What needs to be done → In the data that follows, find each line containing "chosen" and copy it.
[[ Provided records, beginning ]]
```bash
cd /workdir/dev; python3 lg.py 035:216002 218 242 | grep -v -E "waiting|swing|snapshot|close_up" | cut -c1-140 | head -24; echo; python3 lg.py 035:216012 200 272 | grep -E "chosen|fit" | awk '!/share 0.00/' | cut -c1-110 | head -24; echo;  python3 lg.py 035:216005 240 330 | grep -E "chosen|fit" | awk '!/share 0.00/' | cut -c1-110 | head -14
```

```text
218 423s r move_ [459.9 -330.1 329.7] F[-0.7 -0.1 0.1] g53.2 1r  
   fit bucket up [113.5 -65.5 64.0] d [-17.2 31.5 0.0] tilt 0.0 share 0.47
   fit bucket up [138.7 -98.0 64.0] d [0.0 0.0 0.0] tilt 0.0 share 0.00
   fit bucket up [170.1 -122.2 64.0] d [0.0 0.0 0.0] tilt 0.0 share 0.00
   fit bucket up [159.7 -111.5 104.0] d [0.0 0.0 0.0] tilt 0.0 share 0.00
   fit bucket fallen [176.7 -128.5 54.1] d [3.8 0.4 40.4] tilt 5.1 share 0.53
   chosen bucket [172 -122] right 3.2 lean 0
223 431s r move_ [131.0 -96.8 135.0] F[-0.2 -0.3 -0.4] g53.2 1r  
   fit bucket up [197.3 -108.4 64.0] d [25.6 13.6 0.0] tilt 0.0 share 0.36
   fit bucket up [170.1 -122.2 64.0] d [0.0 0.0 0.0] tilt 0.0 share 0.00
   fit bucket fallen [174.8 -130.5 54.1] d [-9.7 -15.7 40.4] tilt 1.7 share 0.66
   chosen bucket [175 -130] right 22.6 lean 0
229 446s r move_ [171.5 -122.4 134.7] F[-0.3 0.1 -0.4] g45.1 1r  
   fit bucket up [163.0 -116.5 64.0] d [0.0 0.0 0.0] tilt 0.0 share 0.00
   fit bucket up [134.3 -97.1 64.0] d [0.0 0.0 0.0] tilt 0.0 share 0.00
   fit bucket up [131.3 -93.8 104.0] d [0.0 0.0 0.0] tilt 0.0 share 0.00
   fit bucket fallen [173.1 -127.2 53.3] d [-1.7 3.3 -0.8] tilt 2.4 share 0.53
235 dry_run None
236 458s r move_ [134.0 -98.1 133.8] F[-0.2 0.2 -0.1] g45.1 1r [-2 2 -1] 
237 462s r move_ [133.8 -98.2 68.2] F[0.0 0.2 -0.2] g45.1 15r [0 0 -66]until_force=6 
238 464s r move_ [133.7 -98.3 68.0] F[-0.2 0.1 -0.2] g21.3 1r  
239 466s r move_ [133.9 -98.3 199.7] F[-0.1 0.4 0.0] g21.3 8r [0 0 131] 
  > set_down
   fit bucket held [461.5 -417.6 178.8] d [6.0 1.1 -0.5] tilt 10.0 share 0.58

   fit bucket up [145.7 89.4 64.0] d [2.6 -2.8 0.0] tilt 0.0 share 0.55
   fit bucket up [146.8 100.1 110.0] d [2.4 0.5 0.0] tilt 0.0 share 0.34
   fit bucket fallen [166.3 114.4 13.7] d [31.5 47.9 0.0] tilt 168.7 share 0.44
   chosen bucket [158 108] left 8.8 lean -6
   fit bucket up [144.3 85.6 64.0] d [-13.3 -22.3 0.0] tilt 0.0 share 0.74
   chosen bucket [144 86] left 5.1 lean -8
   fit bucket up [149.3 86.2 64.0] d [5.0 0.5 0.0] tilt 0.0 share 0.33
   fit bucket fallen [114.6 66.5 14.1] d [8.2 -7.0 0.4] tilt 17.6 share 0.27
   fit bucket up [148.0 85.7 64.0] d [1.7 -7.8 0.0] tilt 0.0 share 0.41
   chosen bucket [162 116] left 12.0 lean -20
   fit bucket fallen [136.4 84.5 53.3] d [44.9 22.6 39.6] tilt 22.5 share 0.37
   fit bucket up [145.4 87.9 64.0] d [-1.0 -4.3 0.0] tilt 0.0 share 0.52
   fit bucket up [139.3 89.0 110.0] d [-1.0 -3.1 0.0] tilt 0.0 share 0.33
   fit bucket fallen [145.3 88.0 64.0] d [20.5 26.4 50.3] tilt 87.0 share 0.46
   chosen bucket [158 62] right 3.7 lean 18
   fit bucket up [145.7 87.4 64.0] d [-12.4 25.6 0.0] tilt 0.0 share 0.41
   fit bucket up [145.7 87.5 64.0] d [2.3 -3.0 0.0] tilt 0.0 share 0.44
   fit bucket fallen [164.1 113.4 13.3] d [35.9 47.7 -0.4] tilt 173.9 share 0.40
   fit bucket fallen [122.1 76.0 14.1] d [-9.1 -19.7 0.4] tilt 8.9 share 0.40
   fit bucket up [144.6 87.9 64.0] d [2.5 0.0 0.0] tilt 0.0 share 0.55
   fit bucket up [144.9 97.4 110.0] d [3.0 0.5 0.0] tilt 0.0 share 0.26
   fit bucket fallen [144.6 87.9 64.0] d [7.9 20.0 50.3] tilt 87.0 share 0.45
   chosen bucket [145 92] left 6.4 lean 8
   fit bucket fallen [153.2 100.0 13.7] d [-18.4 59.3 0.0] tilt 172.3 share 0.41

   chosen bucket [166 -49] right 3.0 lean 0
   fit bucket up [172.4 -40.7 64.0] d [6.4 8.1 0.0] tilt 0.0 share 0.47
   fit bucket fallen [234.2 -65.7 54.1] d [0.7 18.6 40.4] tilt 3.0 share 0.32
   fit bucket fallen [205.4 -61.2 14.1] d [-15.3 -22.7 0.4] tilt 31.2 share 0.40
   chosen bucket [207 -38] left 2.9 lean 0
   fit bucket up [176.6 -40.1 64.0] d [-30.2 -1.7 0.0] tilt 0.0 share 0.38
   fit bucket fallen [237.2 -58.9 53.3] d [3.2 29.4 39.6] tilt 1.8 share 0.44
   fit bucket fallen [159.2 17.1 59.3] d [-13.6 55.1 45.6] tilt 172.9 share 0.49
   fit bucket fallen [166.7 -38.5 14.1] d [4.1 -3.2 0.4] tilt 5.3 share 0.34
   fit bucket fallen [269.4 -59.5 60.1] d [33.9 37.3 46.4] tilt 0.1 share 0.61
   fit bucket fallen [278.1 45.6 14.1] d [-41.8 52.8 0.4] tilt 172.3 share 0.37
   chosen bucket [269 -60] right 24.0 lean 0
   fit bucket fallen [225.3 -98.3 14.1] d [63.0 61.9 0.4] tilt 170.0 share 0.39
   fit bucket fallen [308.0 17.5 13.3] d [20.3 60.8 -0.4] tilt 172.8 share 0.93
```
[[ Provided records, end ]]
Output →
cd /workdir/dev; python3 lg.py 035:216002 218 242 | grep -v -E "waiting|swing|snapshot|close_up" | cut -c1-140 | head -24; echo; python3 lg.py 035:216012 200 272 | grep -E "chosen|fit" | awk '!/share 0.00/' | cut -c1-110 | head -24; echo;  python3 lg.py 035:216005 240 330 | grep -E "chosen|fit" | awk '!/share 0.00/' | cut -c1-110 | head -14
   chosen bucket [172 -122] right 3.2 lean 0
   chosen bucket [175 -130] right 22.6 lean 0
   chosen bucket [158 108] left 8.8 lean -6
   chosen bucket [144 86] left 5.1 lean -8
   chosen bucket [162 116] left 12.0 lean -20
   chosen bucket [158 62] right 3.7 lean 18
   chosen bucket [145 92] left 6.4 lean 8
   chosen bucket [166 -49] right 3.0 lean 0
   chosen bucket [207 -38] left 2.9 lean 0
   chosen bucket [269 -60] right 24.0 lean 0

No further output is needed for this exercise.